NB: This was written just days after the insurrection at the United States Capitol and one week before President Biden’s and Vice President Harris’ inaugurations.
An honest question, as I stop for the red light and take in the messages on the back of the car in front of me. How is this even possible?
First, there is the reality of putting all those stickers on your car, which feels messy and sticky and at least semi-permanent. But second, and really most important, how can anyone believe that Covid is a hoax and all we need to do is give it the finger and deny its existence?
It makes me mad. It makes me sad. It makes me think you are really bad. It’s Dr. Seuss does the plague.
I’d like to tap on this person’s window. Just hop right out of my car while we’re both stuck at this interminable red light, and rap on that window. The fact of his car makes me long for a conversation — that I win, of course — in the parking lot of the bad Thai restaurant to our left. It makes me long to say, Are you that selfish, and have the driver of this car crumple in self-awareness and epiphany and thank me for the enlightenment.
Except that is not how America works anymore. Probably never did, but it was a wonderful myth while it lasted.
So, no rapping on the window.
Instead, I start an imaginary dialogue with the owner of this car.
Hey, douche bag, I say. Strong start.
I am my bravest when it’s just me and my dog in the car. I can let loose on any indiscretion and use words that would get me kicked off Twitter forever.
“Covid isn’t real? REALLY? Tell that to the 360,000 people who have died. Or to their families. Or their loved ones. Their kids. Yeah, tell that to their kids. That their mother gasped to death begging for air because Dr. Fauci has it in for Trump?

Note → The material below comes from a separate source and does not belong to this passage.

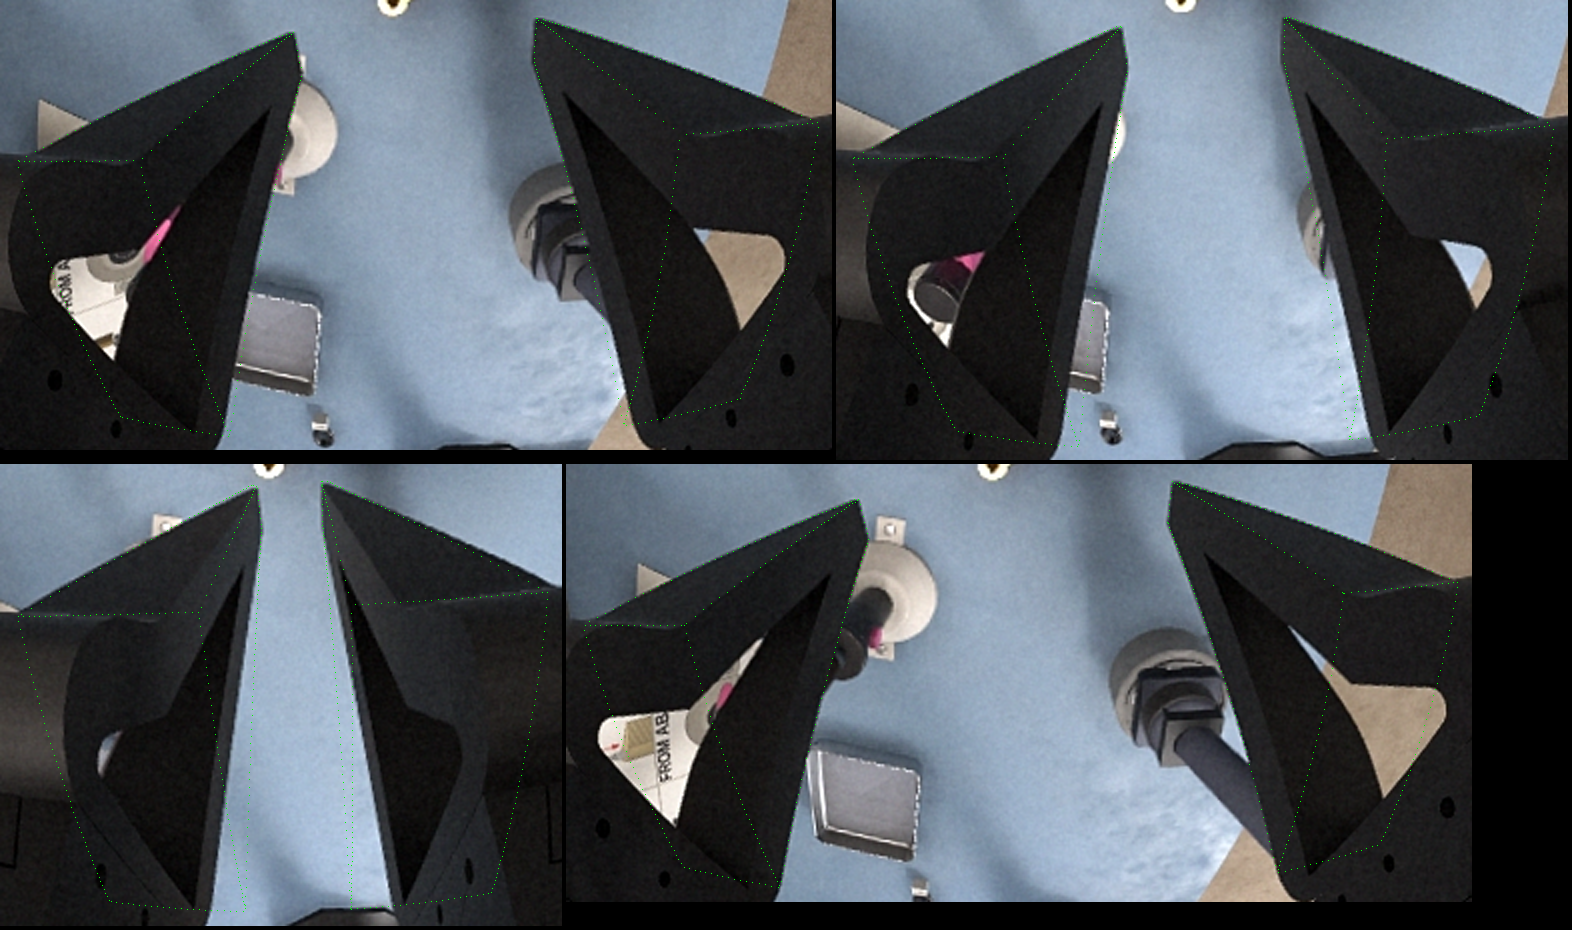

Is it possible, really? That people just ignore the truths they don’t want to hear? Well, yes, it’s possible. Of all of us. But isn’t it also possible that facts trump fictions? Some people are more gullible or maybe more imaginative than others. Mexico was supposed to pay for the wall. Melania “earned” an Einstein visa. Remember that one? Right up there with her alleged kidney surgery which left her looking like a Siberian Husky.
The light remains red.
I had a bumper sticker on my car and I recently removed it. It read, “I’d rather be at a Jackson Browne concert.” Seemed banal enough at the time but, today, I know this announces, as if in bold caps, HELLO, I AM A DEMOCRAT. AND, YES, I INHALED.
It’s not possible to explain our strange country. To love it, to hate it, too. To know that the land of opportunity is also the land of blood-soaked soil and the ghostly sounds of whip and bone. That we can lose more people than soldiers of WWII and people will refuse to wear a mask.
I’m glad to be wearing a mask. I’m glad I’m a nervous wreck and I fear the end of days before we miraculously get to January 20th. Nonetheless, I paid the Amex bill — — four days early — — because a good credit score might still matter, while we wait for the light to turn green and for the sign that indicates it’s possible — truly possible — to once again move freely about the cabin.